You only actually reach the G.O.R. after a monotonous drive along dual carriageways through several small towns first. However, our tedious drive was interspersed with the most breath-taking rainbows ever, some of them double rainbows, which you just had to pull over and photograph. Exquisite. I, of course, could not help annoying David incessantly by loudly singing the Rainbow theme tune that I adored as a child (and still secretly do..especially when Zippy starts plucking his twanger). When you do eventually reach the G.O.R. it's an endlessly long road that snakes around the cliffs with hairpin corners and the vast frothy ocean swishing beside you - a driving experience that Jeremy Clarkson would wave his arms about for. It's fantastic driving (at maybe a little over the speed limit!!)

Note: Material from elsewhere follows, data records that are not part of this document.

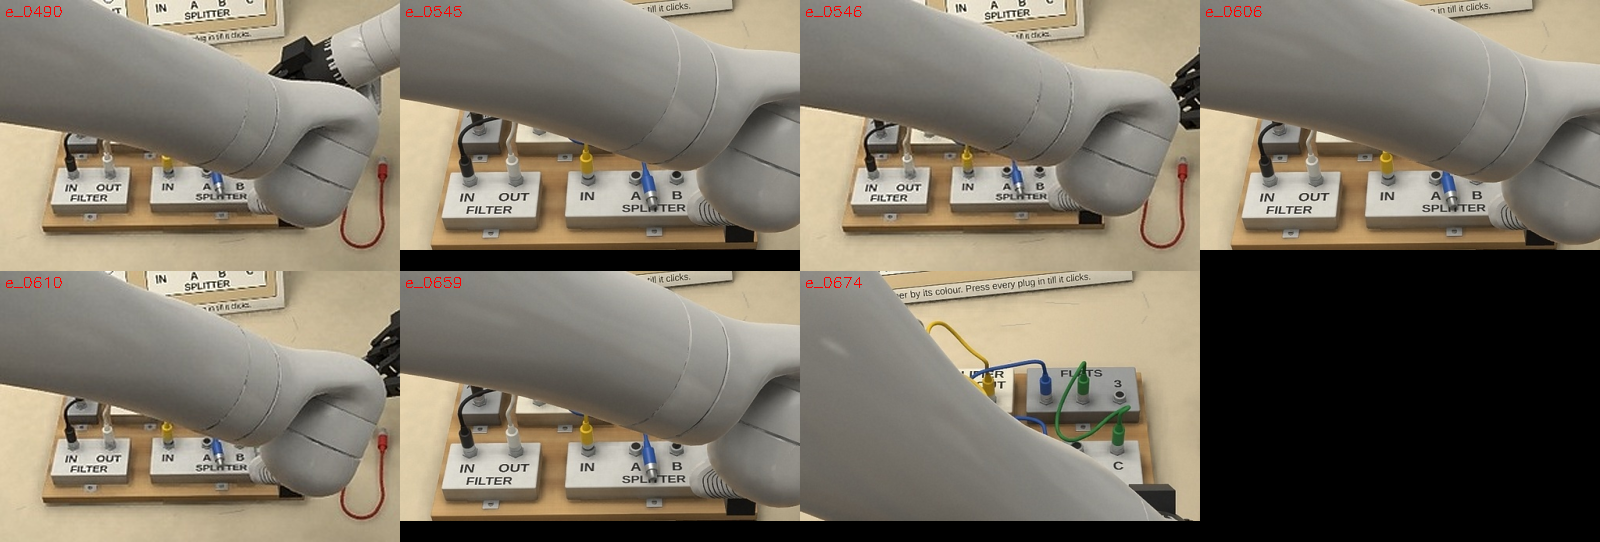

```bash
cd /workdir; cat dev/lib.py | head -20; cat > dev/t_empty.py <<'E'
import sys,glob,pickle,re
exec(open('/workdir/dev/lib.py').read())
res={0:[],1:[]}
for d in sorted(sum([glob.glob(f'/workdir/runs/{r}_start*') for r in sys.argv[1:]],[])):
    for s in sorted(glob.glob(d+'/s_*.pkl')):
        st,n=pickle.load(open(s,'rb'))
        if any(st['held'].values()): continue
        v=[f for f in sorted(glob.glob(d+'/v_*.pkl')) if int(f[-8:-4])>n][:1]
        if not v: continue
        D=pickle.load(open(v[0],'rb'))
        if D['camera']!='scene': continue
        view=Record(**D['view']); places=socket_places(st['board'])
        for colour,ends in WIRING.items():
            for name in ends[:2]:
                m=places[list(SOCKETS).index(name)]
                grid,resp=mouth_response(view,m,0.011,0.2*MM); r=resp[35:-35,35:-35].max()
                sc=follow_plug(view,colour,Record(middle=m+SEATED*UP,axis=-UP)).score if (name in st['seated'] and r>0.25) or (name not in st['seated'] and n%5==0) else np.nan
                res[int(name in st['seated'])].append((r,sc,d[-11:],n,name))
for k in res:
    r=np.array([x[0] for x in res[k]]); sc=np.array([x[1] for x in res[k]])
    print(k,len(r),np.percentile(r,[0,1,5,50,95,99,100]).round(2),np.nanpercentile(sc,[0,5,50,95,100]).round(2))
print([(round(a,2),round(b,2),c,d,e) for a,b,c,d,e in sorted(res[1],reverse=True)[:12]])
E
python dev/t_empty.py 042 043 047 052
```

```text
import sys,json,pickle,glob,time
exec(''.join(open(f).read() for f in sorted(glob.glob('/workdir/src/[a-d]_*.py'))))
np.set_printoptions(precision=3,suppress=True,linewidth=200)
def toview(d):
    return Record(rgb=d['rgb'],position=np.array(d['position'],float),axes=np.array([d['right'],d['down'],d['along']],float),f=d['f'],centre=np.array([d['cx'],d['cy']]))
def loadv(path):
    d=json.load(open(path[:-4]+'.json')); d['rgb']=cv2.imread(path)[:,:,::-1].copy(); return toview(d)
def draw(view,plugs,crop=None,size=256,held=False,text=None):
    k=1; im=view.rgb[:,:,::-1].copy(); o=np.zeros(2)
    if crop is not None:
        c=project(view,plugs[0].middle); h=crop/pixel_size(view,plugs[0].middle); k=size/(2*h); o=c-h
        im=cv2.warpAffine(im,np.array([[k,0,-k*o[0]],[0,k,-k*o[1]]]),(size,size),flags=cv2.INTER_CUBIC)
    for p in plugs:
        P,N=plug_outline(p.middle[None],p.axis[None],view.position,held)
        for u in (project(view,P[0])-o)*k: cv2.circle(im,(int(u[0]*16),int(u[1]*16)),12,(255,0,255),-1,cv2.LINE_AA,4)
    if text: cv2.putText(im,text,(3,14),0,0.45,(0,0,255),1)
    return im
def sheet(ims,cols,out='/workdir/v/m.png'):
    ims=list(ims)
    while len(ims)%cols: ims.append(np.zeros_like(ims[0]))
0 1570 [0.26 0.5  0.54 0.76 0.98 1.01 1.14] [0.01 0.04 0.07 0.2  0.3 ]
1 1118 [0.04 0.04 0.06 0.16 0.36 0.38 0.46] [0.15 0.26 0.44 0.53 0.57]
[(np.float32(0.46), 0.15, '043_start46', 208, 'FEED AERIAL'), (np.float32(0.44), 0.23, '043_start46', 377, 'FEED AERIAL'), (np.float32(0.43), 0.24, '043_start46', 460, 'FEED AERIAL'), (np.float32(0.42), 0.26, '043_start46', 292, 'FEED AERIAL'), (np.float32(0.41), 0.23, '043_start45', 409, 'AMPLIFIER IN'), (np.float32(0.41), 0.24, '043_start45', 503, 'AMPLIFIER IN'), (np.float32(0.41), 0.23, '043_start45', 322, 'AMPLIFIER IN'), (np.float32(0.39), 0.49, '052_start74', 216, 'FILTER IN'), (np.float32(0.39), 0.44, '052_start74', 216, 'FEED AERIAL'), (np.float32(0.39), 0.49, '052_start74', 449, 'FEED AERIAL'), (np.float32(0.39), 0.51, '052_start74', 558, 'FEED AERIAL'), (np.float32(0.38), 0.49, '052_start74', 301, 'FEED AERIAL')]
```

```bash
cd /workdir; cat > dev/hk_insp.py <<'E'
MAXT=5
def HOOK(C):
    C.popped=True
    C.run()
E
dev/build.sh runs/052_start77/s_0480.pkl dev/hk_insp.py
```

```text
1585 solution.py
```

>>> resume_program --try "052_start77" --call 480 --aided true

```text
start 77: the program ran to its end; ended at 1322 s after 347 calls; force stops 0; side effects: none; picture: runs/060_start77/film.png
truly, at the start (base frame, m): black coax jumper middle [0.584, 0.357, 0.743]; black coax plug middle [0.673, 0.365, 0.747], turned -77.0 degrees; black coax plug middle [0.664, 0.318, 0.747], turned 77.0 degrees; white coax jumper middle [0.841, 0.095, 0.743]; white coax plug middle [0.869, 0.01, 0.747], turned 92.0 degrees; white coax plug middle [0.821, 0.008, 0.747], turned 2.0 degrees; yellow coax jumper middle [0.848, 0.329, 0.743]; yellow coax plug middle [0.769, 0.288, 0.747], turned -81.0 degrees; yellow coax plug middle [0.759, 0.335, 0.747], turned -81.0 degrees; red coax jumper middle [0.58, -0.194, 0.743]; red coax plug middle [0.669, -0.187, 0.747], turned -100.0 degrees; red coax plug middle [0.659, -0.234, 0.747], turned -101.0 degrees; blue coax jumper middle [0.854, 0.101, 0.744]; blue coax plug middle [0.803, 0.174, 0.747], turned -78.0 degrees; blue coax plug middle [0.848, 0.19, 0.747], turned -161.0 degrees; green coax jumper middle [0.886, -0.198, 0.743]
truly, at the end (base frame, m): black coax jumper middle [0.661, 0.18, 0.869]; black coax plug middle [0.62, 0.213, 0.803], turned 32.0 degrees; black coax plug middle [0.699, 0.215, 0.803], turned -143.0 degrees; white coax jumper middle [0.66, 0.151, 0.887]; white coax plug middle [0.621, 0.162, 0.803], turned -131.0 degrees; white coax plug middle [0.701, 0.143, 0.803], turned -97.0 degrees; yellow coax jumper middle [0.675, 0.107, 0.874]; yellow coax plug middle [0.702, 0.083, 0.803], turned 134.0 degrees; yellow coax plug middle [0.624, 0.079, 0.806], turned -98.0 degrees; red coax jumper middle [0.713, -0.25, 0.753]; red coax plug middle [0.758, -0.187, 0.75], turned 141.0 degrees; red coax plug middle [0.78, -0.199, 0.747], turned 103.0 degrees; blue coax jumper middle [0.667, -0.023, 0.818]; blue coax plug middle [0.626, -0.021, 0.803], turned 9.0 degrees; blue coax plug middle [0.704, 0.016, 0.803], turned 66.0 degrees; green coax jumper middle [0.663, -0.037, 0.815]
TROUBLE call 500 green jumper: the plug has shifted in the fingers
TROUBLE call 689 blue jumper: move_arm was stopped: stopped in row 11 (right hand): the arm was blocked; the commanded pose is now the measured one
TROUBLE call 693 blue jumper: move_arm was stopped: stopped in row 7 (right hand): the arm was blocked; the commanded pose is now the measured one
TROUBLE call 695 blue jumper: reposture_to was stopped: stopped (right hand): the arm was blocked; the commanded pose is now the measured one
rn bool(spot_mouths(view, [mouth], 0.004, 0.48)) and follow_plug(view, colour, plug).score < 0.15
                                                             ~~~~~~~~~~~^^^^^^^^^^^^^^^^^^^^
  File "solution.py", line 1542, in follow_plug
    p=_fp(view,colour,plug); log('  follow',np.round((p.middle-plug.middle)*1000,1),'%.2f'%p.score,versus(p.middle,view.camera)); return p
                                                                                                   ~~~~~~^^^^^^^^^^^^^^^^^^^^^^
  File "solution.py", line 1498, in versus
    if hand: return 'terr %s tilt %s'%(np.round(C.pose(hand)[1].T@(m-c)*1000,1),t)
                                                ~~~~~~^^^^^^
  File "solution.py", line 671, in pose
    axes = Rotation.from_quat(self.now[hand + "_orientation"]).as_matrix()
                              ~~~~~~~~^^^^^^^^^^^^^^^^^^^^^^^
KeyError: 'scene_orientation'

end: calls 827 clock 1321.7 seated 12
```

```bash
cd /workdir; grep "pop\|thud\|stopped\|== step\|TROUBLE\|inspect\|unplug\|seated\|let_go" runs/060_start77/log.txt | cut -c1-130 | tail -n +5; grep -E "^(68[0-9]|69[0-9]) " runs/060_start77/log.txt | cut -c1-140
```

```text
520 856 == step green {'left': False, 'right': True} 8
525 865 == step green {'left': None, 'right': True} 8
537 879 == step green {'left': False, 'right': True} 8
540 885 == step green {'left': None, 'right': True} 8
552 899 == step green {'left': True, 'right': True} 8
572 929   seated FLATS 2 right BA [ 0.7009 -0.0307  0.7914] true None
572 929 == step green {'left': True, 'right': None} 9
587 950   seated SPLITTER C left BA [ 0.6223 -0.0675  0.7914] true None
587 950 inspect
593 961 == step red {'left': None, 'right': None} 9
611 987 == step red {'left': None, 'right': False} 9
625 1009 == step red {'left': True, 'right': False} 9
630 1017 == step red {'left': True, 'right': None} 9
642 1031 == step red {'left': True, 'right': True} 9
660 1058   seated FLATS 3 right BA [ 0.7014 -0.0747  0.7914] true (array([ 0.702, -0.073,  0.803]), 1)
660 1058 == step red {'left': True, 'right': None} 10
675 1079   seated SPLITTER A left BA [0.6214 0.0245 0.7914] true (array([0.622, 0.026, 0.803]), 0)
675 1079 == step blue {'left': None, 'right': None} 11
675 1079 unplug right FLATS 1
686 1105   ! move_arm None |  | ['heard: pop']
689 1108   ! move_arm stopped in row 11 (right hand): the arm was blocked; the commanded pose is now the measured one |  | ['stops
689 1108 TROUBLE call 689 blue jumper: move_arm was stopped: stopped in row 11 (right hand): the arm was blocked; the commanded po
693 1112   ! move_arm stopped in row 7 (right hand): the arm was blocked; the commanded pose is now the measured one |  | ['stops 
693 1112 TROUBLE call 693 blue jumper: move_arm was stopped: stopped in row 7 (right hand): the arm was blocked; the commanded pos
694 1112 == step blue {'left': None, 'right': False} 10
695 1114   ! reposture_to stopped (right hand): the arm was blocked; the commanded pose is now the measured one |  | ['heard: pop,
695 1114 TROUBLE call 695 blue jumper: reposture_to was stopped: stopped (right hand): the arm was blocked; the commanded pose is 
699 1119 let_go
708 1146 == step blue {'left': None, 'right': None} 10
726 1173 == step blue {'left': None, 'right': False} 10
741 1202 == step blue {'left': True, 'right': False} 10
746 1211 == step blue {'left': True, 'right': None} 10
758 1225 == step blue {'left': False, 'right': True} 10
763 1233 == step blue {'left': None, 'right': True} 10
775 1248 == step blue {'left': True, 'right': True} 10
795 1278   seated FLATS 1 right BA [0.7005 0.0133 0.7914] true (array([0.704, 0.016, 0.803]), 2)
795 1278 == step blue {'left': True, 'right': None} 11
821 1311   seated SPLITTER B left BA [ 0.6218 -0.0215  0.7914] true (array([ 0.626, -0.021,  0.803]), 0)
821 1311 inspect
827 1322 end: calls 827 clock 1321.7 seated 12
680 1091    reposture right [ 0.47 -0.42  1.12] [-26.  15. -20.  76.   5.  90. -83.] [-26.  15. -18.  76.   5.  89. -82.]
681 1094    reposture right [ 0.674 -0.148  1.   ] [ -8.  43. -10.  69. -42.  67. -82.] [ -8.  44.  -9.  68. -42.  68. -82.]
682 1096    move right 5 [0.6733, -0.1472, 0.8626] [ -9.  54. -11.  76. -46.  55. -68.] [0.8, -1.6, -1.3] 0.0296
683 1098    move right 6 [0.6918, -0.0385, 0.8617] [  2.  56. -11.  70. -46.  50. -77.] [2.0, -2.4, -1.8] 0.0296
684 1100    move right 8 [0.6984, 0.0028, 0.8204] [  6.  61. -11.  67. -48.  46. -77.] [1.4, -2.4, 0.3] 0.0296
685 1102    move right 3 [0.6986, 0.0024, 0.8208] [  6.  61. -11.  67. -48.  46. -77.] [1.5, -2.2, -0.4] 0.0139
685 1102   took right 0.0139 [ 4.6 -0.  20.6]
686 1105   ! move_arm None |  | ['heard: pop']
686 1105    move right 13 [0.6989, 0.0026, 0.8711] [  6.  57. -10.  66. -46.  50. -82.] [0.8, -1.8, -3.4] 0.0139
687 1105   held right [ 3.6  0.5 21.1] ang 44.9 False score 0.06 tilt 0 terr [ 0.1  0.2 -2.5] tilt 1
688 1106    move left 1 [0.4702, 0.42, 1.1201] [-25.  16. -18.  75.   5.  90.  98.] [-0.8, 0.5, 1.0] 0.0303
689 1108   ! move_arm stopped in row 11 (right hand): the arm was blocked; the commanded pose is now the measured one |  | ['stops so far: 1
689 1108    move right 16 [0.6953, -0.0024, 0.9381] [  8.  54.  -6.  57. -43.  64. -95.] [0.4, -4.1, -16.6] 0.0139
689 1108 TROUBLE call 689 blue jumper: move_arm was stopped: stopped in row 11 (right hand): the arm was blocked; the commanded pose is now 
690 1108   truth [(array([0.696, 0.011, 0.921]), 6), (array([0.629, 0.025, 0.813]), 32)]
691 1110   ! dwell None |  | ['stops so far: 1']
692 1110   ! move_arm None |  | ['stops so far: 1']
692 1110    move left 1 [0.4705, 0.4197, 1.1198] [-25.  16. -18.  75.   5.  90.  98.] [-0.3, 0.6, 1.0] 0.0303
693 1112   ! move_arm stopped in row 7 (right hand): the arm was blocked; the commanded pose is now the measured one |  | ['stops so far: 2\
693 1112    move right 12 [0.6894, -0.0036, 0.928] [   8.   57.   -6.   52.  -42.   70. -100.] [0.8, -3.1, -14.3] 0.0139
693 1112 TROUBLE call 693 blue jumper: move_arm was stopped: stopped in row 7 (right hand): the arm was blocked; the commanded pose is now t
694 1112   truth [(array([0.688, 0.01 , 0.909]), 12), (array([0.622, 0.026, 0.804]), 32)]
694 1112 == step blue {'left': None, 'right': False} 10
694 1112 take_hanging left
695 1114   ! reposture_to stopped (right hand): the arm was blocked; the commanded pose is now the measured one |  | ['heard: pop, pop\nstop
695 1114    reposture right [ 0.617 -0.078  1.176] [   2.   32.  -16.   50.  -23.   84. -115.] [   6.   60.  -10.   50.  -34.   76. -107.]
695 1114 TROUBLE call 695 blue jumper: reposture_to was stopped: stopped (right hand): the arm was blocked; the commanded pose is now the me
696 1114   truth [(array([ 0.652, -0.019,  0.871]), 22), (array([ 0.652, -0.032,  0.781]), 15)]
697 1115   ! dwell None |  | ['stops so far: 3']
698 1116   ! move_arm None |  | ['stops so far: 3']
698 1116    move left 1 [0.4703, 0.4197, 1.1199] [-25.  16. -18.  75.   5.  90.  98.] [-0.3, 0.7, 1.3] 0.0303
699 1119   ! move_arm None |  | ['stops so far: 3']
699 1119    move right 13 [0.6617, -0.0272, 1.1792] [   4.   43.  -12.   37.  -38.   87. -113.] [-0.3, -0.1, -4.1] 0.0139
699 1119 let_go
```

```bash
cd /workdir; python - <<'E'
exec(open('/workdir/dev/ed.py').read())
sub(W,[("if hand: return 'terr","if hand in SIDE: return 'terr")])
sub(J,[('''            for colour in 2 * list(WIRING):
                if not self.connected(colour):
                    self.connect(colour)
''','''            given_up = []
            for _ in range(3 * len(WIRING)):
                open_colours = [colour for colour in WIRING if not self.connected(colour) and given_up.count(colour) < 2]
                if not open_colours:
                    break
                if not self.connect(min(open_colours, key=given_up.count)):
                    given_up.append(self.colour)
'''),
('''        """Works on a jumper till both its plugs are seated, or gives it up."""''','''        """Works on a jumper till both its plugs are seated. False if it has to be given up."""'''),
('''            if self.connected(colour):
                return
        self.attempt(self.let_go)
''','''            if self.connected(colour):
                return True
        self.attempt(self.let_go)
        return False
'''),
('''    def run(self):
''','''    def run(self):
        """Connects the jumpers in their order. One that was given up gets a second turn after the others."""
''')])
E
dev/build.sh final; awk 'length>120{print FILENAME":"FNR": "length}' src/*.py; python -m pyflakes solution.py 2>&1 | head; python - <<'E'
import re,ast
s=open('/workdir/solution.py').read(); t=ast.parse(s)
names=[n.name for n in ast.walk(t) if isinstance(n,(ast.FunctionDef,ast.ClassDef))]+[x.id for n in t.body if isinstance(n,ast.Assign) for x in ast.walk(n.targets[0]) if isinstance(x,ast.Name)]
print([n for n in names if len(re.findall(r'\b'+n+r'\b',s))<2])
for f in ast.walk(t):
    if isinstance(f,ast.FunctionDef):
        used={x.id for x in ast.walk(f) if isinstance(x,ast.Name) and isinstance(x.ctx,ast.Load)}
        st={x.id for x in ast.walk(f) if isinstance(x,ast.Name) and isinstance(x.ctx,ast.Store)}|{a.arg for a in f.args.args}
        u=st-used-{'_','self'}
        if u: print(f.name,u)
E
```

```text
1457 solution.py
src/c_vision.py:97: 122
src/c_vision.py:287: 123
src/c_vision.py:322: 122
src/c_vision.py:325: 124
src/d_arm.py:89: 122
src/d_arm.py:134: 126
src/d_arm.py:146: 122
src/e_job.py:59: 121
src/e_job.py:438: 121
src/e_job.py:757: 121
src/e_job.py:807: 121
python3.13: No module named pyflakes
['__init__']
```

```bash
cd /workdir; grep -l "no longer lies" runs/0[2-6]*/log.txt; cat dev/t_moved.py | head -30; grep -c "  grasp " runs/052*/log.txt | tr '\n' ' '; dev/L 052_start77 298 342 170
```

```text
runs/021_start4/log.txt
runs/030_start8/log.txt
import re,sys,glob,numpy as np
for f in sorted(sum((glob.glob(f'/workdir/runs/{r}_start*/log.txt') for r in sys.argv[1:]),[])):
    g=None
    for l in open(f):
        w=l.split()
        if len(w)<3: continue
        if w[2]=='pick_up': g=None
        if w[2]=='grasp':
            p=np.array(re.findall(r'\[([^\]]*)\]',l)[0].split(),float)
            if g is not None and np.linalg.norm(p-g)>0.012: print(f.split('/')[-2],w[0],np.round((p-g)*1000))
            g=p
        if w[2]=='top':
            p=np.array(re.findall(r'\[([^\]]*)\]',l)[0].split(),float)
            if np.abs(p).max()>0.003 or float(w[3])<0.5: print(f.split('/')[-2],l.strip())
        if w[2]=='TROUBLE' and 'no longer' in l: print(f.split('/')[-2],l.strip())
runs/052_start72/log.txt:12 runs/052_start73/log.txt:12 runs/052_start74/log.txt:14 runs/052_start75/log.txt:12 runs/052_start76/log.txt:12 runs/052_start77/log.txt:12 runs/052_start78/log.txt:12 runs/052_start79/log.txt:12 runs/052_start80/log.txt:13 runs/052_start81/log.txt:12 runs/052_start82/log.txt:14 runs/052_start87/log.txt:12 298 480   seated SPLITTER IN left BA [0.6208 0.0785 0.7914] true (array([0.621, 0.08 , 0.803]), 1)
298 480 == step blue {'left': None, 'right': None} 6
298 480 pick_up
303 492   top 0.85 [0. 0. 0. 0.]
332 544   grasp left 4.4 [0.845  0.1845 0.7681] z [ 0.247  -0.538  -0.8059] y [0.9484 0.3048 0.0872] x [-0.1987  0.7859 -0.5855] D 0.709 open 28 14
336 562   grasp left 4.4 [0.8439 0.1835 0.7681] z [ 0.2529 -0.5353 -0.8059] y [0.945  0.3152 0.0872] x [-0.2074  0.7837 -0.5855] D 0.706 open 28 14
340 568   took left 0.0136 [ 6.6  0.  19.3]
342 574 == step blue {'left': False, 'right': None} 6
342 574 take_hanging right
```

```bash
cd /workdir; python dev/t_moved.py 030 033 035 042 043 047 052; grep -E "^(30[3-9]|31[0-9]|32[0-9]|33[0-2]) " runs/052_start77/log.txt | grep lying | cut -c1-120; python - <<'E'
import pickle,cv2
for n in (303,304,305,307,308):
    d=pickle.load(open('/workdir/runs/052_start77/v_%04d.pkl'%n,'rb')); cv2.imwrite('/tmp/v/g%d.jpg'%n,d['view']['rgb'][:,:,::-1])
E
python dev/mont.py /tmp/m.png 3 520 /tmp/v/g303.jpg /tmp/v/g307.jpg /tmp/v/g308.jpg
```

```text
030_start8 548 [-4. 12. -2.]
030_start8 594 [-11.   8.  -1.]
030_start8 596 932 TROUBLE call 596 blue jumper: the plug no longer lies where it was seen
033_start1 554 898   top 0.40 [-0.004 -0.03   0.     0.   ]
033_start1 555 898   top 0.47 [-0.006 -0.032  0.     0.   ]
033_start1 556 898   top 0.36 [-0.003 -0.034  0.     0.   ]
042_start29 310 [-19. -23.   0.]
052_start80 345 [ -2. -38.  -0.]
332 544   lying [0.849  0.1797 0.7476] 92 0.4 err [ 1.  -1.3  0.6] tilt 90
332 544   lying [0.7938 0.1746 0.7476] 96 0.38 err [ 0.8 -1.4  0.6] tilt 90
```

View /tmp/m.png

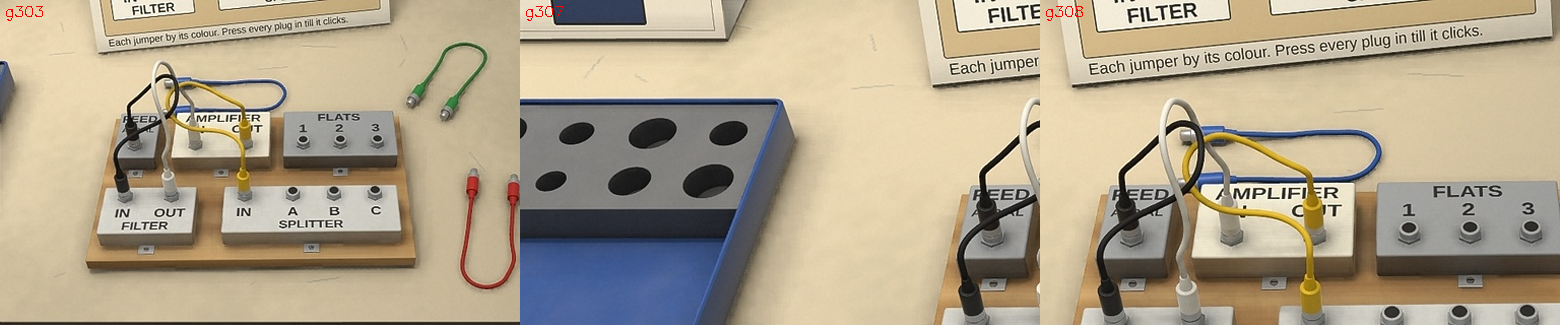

Our stop for that night was Apollo Bay, a touristy seaside town but with a natural yawning beauty that just makes you want to camp on the beach and stare endlessly for hours and hours. On the way to Apollo Bay there are constant excuses to pull over and paparazzi-flash - long stretches of curved golden beaches; more rainbows over violent seas; crimson sunsets over foreboding cliffs. We got to Apollo Bay around 8pm and eventually found ourselves a great little Motel (at the last minute as usual!). Apollo Bay isn't really that blog-worthy and we didn't see that much anyway as we got there late then left at 7am the next day to get back on the road.
The next day was Monday. We decided to spend the whole day squeezing in major natural beauties along the G.O.R. while heading back to Adelaide that night (David: For once we'd had the foresite to pre-book the same hotel we stayed in last time... and they were expecting us late. Who says we can't plan ahead?). We had a lot of ground to cover. In the rain! The weather was absolutely ghastly - freezing cold, gale force winds and horizontal showers under a intermittent black clouds. Our first port of call was the 12 Apostles. This was just amazing. The 12 Apostles are natural rock formations in the sea which stand tall and proud and isolated from each other. However, there are now only 6 apostles due to erosion over the years (David: Careless, losing 6 apostles..). There is a boarded walkway to several platforms to view them but the weather was so violent the wooden balustrades were more helpful for hanging on to or you'd be flung out to sea!
We visited the Great Otway National Park. The sun was blazing and the sky was blue now. We parked in the small dusty car park and made our way along the tourist track to Gibson Steps - about 300 steps down to a secluded and private beach. The steps are bordered by wild plants with a steep view down. Stomach-churning view when you have so many steps still to go! The waves were stupendous, crashing and thrashing onto the shore, the wind pushed us about and sand flew into our faces. The walk up the stairs was not so good!
While driving through the most spectacular open scenery and seascapes, every so often there would be a 'scenic spot... 500m on the left'. These were indeed scenic spots and definitely worth a stop. One such one was a beach. It was stupendously gusty and wet for me to get out of the car but David made a dash for it. (David: Yes, I ran down the stairs to the beach, gripping tightly to our trusty camera and any railings that presented themselves. Half way down a big sign read: 'Due to a recent Health and Safety assessment the following beach has been closed until further assessments can be made'. 'Pah' I thought, and carried on down, only to be met by a big locked gate. Returning back up the stairs I met a group of Aussie's on their way down. I said: 'You can't go down there', and pointed to the sign. 'Apparently, Health and Safety think it's a bit too scary for you - and I thought Britain was a Nanny state...'
They laughed - one went to read it: 'Hang on mate,' he said as I turned to dash back to the car, 'It says here that it's only closed to Poms...'. You got to love the Aussie quick wittedness! )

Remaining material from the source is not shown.